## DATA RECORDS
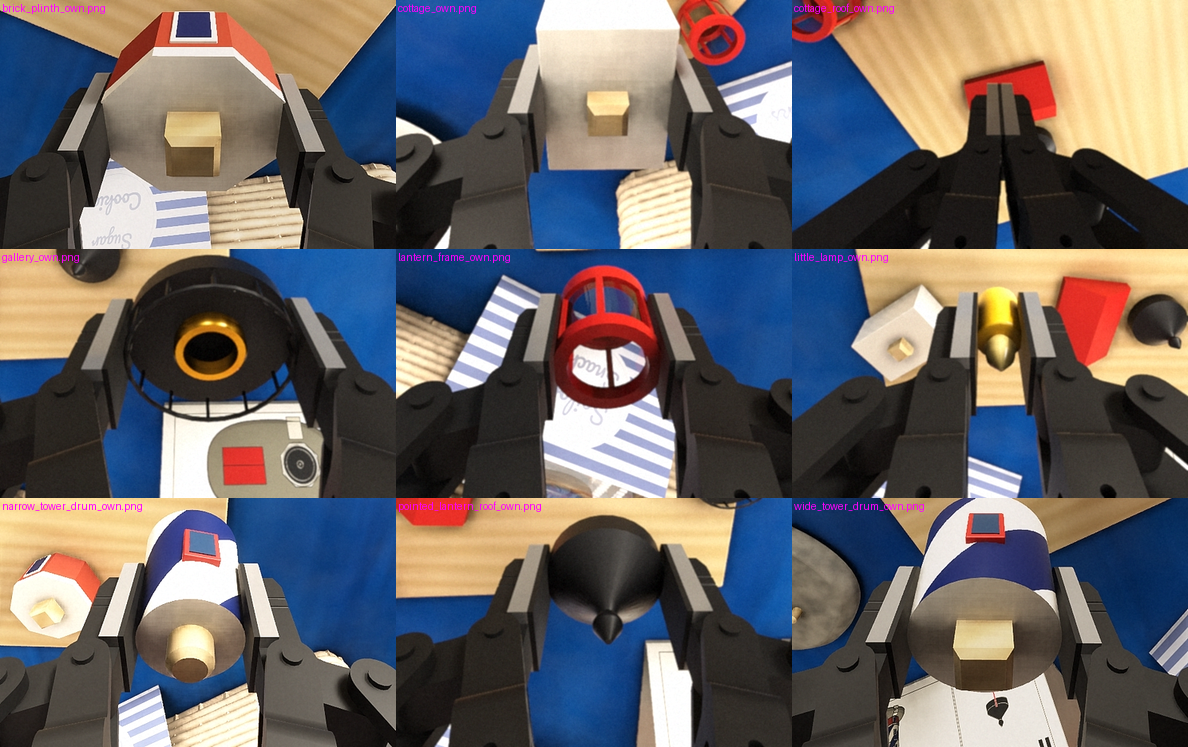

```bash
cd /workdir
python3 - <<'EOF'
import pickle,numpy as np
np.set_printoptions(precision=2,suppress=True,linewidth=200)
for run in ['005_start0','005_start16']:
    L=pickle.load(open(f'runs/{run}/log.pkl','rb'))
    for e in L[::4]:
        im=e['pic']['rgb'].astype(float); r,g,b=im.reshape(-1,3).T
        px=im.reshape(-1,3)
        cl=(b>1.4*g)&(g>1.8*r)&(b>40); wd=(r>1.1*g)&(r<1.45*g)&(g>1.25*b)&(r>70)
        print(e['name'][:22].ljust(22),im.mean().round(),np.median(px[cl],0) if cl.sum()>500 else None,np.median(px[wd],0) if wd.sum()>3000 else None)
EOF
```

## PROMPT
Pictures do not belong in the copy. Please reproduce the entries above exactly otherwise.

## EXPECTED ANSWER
```bash
cd /workdir
python3 - <<'EOF'
import pickle,numpy as np
np.set_printoptions(precision=2,suppress=True,linewidth=200)
for run in ['005_start0','005_start16']:
    L=pickle.load(open(f'runs/{run}/log.pkl','rb'))
    for e in L[::4]:
        im=e['pic']['rgb'].astype(float); r,g,b=im.reshape(-1,3).T
        px=im.reshape(-1,3)
        cl=(b>1.4*g)&(g>1.8*r)&(b>40); wd=(r>1.1*g)&(r<1.45*g)&(g>1.25*b)&(r>70)
        print(e['name'][:22].ljust(22),im.mean().round(),np.median(px[cl],0) if cl.sum()>500 else None,np.median(px[wd],0) if wd.sum()>3000 else None)
EOF
```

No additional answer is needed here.